Les ruelles bleues-vertes proposent de mettre en valeur l’eau là où elle tombe plutôt que de la laisser disparaître dans un drain directement relié aux canalisations municipales.
« Nous sommes partis de la prémisse que, d’abord et avant tout, nous devons trouver une manière différente de gérer l’eau de pluie en milieu urbain, explique Véronique Fournier, directrice générale du Centre d’écologie urbaine de Montréal. Nous avons travaillé à partir de deux caractéristiques de Montréal : ses toits plats et ses ruelles. »
Une pierre, plusieurs coups
L’idée paraît simple : détourner la fuite de la pluie vers l’extérieur des bâtiments pour que son eau irrigue des aménagements situés en bordure des façades. La solution évite de saturer les canalisations, tout en contribuant à verdir et à embellir le voisinage.
Depuis le printemps 2022, les pelleteuses s’activent donc autour du Bâtiment 7, un édifice industriel autrefois désaffecté converti en haut lieu de mobilisation populaire. Des noues et des bassins de rétention apparaissent désormais là où s’étalait, il y a un an à peine, une banale langue de terre bétonnée. Il y a deux semaines, le trottoir qui sillonnera ces « jardins de pluie » sortait de terre.
En juin, une brigade de volontaires mettra la main finale au chantier en plantant 3000 arbustes, végétaux et autres herbes, tous choisis pour leur capacité à retenir l’eau. L’arrondissement, de son côté, mettra en terre des arbres pour bonifier la canopée.

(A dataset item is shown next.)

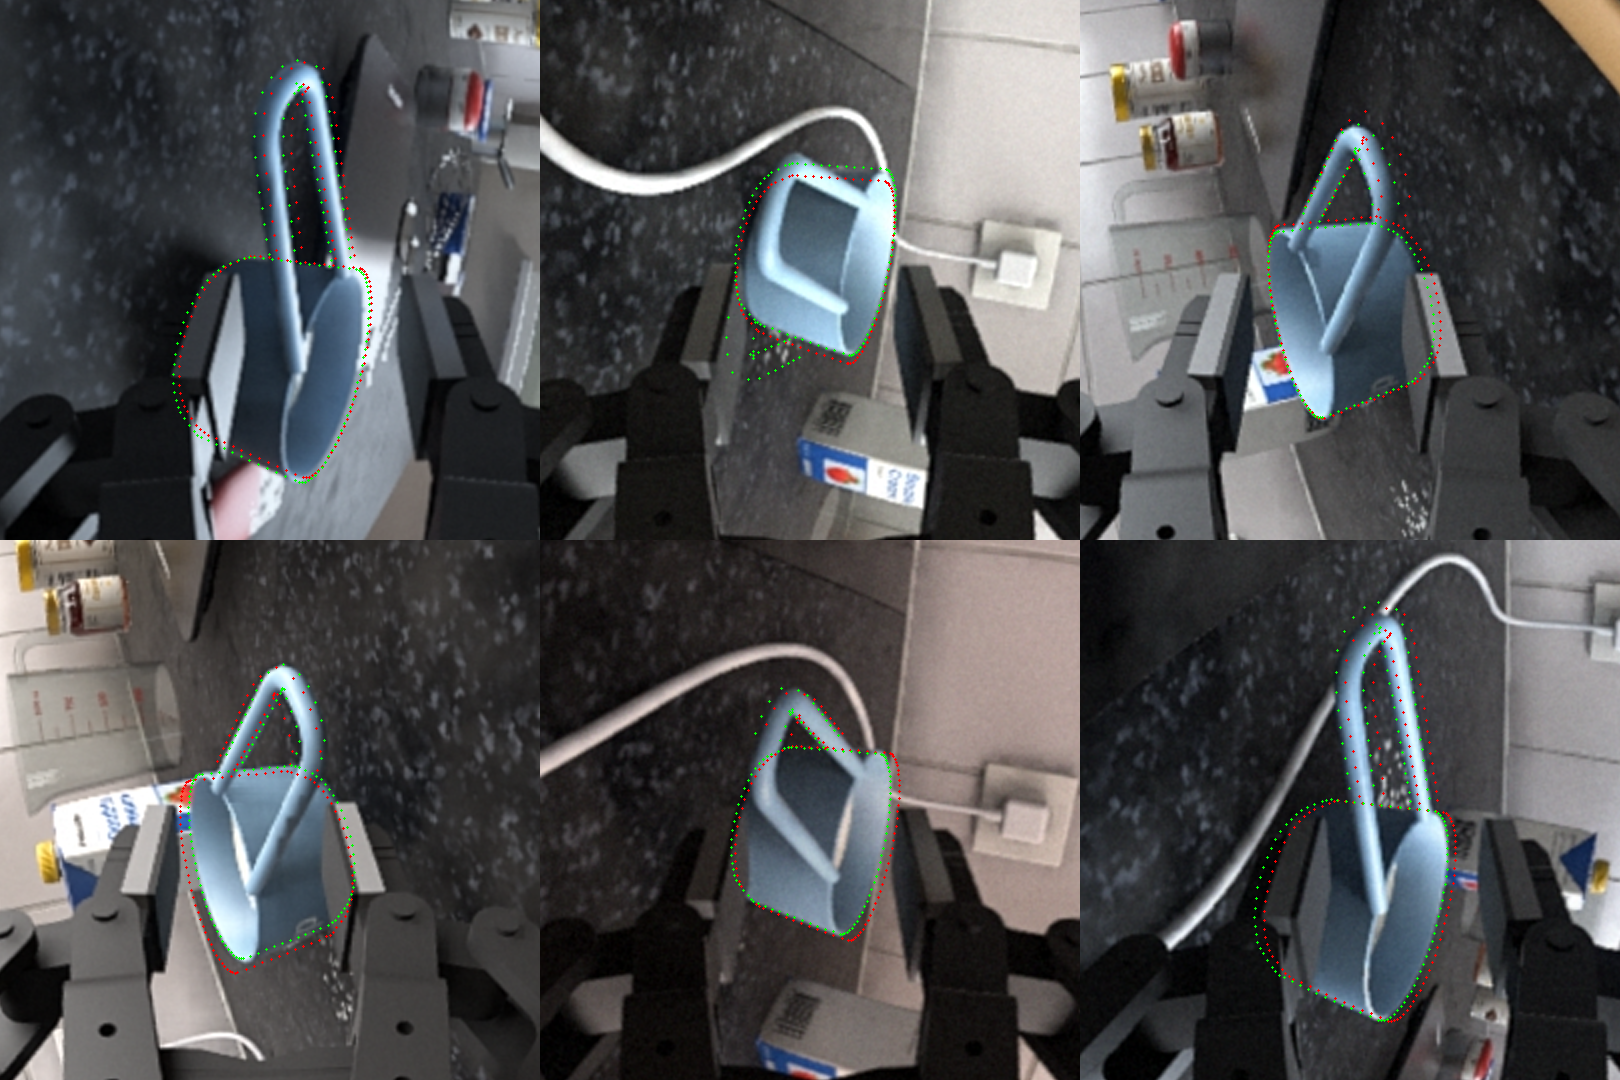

En tout, la ruelle bleue-verte du Bâtiment 7 ajoutera 625 mètres carrés d’espaces végétalisés dans le secteur, et plus de 7500 végétaux, et permettra le détournement de 9000 mètres cubes d’eaux pluviales chaque année, soit l’équivalent de deux piscines olympiques et demie qui, autrement, aboutissaient dans le réseau municipal.
« La philosophie à l’origine de la ruelle bleue-verte, c’est de faire d’une pierre, plusieurs coups, souligne Pascale Rouillé, présidente des Ateliers Ublo, la firme d’aménagement qui a conçu le projet autour du Bâtiment 7. Nous travaillons sur les eaux pluviales tout en verdissant, en créant des milieux de vie, en ramenant de la biodiversité, en travaillant sur la mobilité dans le cadre de ces chantiers-là. Je ne parle plus de gestion des eaux pluviales, mais d’intégration des eaux pluviales. »
Nouveau partage des eaux
Au total, le chantier de la ruelle bleue-verte de Pointe-Saint-Charles aura coûté environ 1,4 million de dollars, de sa conception jusqu’à son aboutissement. Une facture à relativiser, précise toutefois Véronique Fournier, puisqu’elle a été gonflée par la pandémie, et par des retards imprévus en raison d’un sol contaminé et du caractère novateur de la démarche.
En effet, « pour une première fois au Canada », selon la directrice générale du Centre d’écologie urbaine de Montréal, la gestion des eaux pluviales se trouve partagée entre les secteurs public et privé.
Nous sommes partis de la prémisse que, d’abord et avant tout, nous devons trouver une manière différente de gérer l’eau de pluie en milieu urbain
Dans ce cas-ci, le Bâtiment 7 et la Ville travaillent de concert avec la communauté. Le premier accepte notamment de dévier sa plomberie et de contribuer à l’entretien des installations en partenariat avec l’autorité publique. Cette dernière, de son côté, participe à l’aménagement et au financement d’une ruelle nouveau genre, qui offre un milieu de vie à la population riveraine.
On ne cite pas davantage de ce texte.